Ils étaient arrivés au Sénégal le samedi 24 mai, et, le 27 du même mois, ils atteignaient le poste de Médine, situé un peu plus au nord sur le fleuve.

Là les français les reçurent à bras ouverts, et déployèrent envers eux toutes les ressources de leur hospitalité; le docteur et ses compagnons purent s'embarquer presque immédiatement sur le petit bateau à vapeur le Basilic, qui descendait le Sénégal jusqu'à son embouchure.
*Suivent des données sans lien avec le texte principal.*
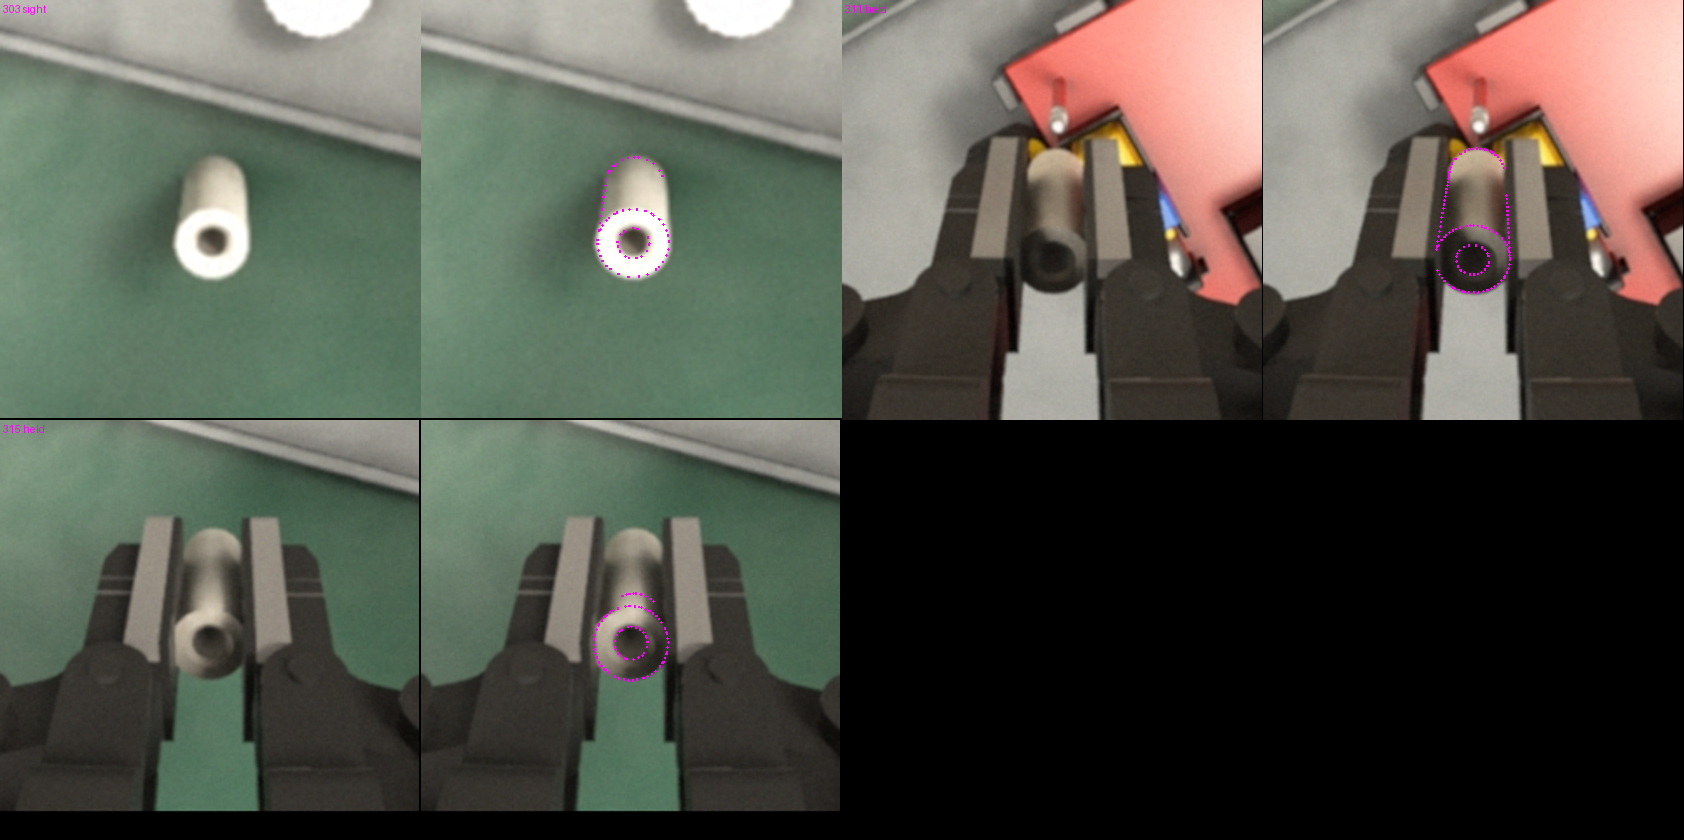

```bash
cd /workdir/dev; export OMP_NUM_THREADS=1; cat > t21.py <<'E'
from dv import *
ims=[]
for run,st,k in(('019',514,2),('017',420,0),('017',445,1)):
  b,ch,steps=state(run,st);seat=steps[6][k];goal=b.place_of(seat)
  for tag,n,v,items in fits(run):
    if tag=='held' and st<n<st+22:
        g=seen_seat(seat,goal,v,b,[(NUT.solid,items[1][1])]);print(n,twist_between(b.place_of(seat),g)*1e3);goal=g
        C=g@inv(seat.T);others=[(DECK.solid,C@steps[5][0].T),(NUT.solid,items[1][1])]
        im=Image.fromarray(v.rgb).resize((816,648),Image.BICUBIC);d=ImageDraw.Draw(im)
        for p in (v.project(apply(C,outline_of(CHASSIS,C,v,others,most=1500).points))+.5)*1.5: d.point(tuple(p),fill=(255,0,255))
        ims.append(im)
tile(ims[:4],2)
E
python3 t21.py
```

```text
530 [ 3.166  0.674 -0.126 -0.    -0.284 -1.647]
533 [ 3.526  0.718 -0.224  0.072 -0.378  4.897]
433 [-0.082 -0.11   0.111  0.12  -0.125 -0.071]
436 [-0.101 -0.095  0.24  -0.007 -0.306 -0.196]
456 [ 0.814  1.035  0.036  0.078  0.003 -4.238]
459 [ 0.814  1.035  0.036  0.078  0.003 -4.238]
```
Quatorze jours après, le 10 juin, ils arrivèrent à Saint-Louis, où le gouverneur les reçut magnifiquement; ils étaient complètement remis de leurs émotions et de leurs fatigues. D'ailleurs Joe disait à qui voulait l'entendre:

« C'est un piètre voyage que le notre, après tout, et si quelqu'un est avide d'émotions, je ne lui conseille pas de l'entreprendre; cela devient fastidieux à la fin, et, sans les aventures du lac Tchad et du Sénégal, je crois véritablement que nous serions morts d'ennui! »

Une frégate anglaise était en partance; les trois voyageurs prirent passage à bord; le 26 juin, ils arrivaient à Portsmouth, et le lendemain à Londres.